Drag is the tendency of an object to move in the direction of the flow. The magnitude of drag depends on the current velocity, the shape and size of the organism and the density of the fluid. Drag is a dissipative process which generally results in the generation of heat.

In sea water, drag can be decomposed into two different forms: skin friction and pressure drag.
1. Skin friction: just like other frictional forces, skin friction is a consequence of the relative movement between the surface of the organisms and its fluid environment. Under conditions of low Re, where viscous forces dominate, the skin friction is apparent and is more important, although it is also present under high Re conditions.
2. Pressure drag: pressure drag is a result of the pressure difference in front of, and behind, an organism. Incidentally, the shape that has the lowest pressure drag coefficient is a hollow hemisphere oriented in the direction of fluid flow. In the oceanic environment plants and settled animals have bodies that are soft and flexible in order to minimize the effects of pressure drag.

Besides being soft and flexible, organisms have other methods to minimize drag.

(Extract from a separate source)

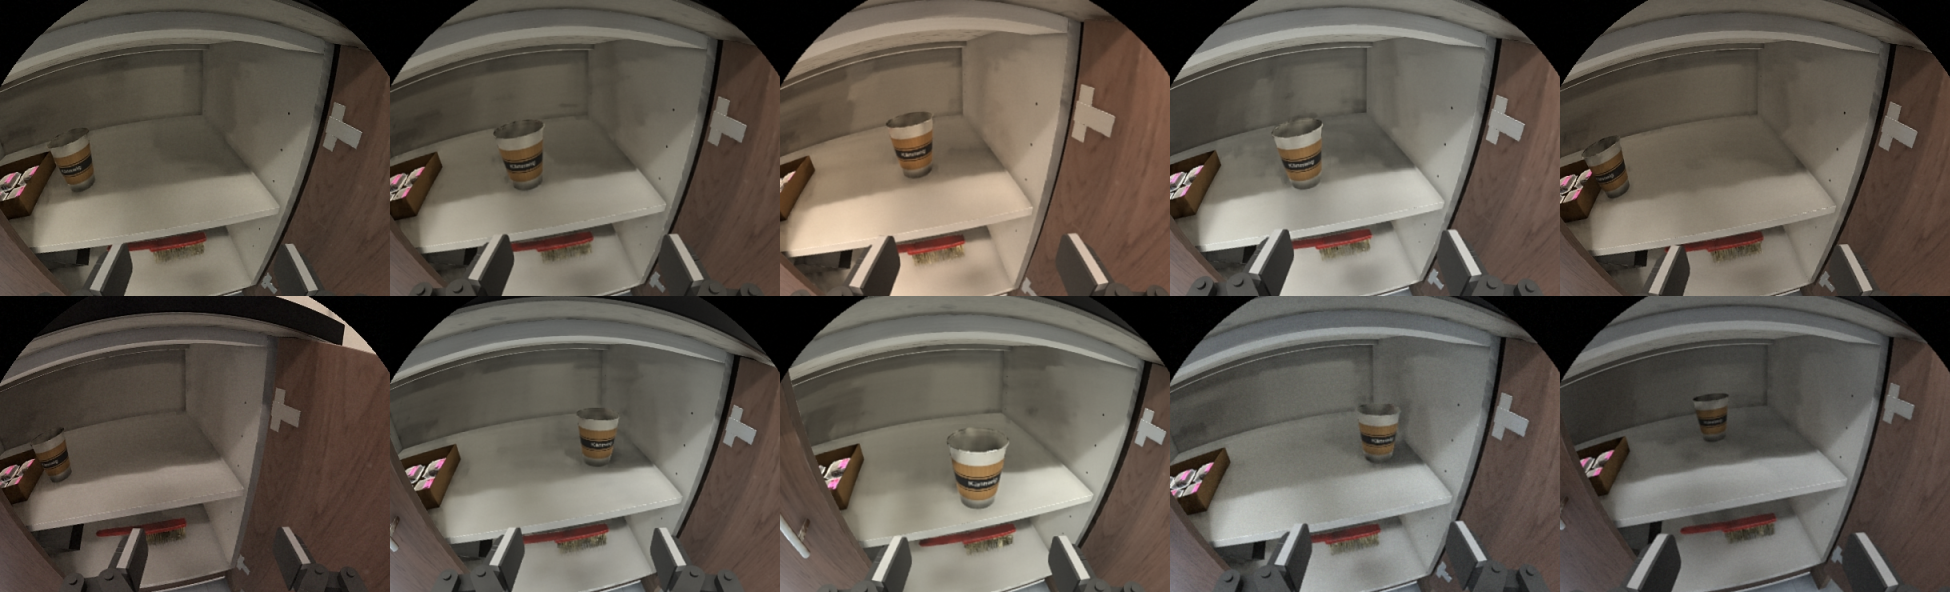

- Smooth skin: dolphins have little tear drops in their skin which traps some water so water flows over the water that is trapped. The skin feels soft and flaky and sheds every two hours. This helps dolphins swim through the sea water at high speed.
- Shark skin: the surface of shark skin is covered with tiny 'teeth' or dermal denticles. The shape and positioning of these denticles varies across the shark's body, altering the flow of water in a way to minimize form drag.
- Barracuda skin: Barracuda have hundreds of skin conduits which force the fluid flows to follow the parallel tubes and become laminar. Again, this arrangement decreases water drag.